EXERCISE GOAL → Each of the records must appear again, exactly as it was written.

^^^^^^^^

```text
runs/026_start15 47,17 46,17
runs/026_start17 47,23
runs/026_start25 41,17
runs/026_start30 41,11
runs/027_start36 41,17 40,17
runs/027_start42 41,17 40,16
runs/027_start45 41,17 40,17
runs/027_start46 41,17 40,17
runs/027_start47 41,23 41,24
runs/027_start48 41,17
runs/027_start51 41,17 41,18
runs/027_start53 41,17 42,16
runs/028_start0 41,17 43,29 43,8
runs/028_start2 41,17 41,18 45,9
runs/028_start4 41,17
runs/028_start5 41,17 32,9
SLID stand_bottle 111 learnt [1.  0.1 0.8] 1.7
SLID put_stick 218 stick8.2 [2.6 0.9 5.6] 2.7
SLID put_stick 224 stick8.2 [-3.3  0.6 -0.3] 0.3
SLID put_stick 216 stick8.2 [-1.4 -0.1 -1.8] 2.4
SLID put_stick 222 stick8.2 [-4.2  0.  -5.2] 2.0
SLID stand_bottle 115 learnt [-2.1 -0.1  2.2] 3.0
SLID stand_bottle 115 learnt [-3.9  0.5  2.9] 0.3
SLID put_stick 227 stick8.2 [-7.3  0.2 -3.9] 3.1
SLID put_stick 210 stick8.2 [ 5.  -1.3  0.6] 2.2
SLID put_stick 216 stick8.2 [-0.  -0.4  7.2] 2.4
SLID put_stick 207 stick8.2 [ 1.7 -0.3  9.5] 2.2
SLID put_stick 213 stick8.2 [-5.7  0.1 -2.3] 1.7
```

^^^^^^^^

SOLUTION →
```text
runs/026_start15 47,17 46,17
runs/026_start17 47,23
runs/026_start25 41,17
runs/026_start30 41,11
runs/027_start36 41,17 40,17
runs/027_start42 41,17 40,16
runs/027_start45 41,17 40,17
runs/027_start46 41,17 40,17
runs/027_start47 41,23 41,24
runs/027_start48 41,17
runs/027_start51 41,17 41,18
runs/027_start53 41,17 42,16
runs/028_start0 41,17 43,29 43,8
runs/028_start2 41,17 41,18 45,9
runs/028_start4 41,17
runs/028_start5 41,17 32,9
SLID stand_bottle 111 learnt [1.  0.1 0.8] 1.7
SLID put_stick 218 stick8.2 [2.6 0.9 5.6] 2.7
SLID put_stick 224 stick8.2 [-3.3  0.6 -0.3] 0.3
SLID put_stick 216 stick8.2 [-1.4 -0.1 -1.8] 2.4
SLID put_stick 222 stick8.2 [-4.2  0.  -5.2] 2.0
SLID stand_bottle 115 learnt [-2.1 -0.1  2.2] 3.0
SLID stand_bottle 115 learnt [-3.9  0.5  2.9] 0.3
SLID put_stick 227 stick8.2 [-7.3  0.2 -3.9] 3.1
SLID put_stick 210 stick8.2 [ 5.  -1.3  0.6] 2.2
SLID put_stick 216 stick8.2 [-0.  -0.4  7.2] 2.4
SLID put_stick 207 stick8.2 [ 1.7 -0.3  9.5] 2.2
SLID put_stick 213 stick8.2 [-5.7  0.1 -2.3] 1.7
```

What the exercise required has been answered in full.